Diskusi panjangpun dimulai. Sebuah proyek mega yang dihadiri dan dirindui jutaan seniman dunia ternyata lahir dari sebuah tempat angkringan di kota Solo. Panggung hebat serta mahakarya lainnya diciptakan dari para petualang ilmu yang hanya makan nasi kucing seharga seribu lima ratus rupiah. Ternyata tempat makan dan apa yang dimakan tidak bisa dijadikan alasan pembeda sebuah kualitas diri. Hahahaha lucu.

Pukul 01.00 dini hari. Dudung mengumpulkan kertas coretan kami, memesan segelas lagi kopi hitam kesukaannya. Aku mulai diserang kantuk yang hebat namun Dudung tetap pada posisi duduknya dan enggan beranjak. Aku menelungkupkan kepalaku pada meja di depanku. Hanya mencoba tidur sebentar. Tanpa sadar tidurku pulas. Capek rasanya hari ini.

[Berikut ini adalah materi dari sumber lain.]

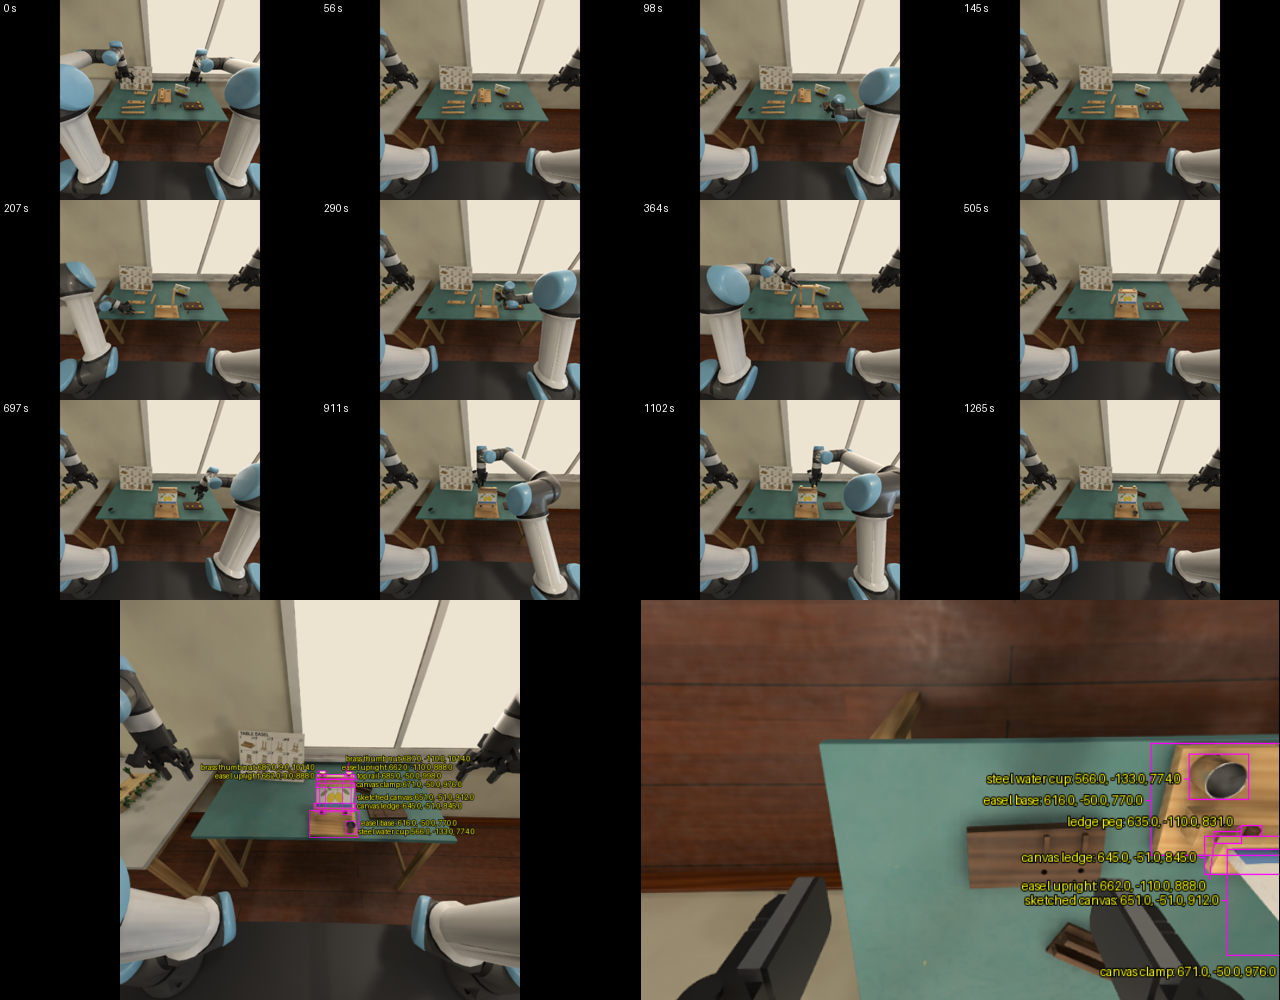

Setengah sadar aku terbangun. Kudapati tubuhku tidak berada di tempat terakhir aku memulai tidur. Aku berada di punggung seseorang dengan sesekali guncangan akibat ketidakseimbangannya menopang tubuhku. Dudung menggendongku dengan tertatih. Aku terlonjak bangun dan meminta Dudung menurunkanku. “ Tidurmu nyenyak, tak kuasa membangunkan ruhmu untuk kembali sejenak. Kau pasti sedang mampir di surga”. Aku tersenyum, berterima kasih padanya. Tiba-tiba kantukku hilang.

Pagar kosku sudah terkunci rapat. Beberapa teman kos tidak menjawab telfonku untuk membukakan pintu gerbang. Aku nekat, kupanjat pagar setinggi 4 meter itu. Tak peduli beberapa laki-laki menyorakiku dengan naif. Aku mengacungkan jari tengahku pada mereka setelah berhasil melewati pagar tinggi itu. Untung Dudung tak melihatku sekonyol ini.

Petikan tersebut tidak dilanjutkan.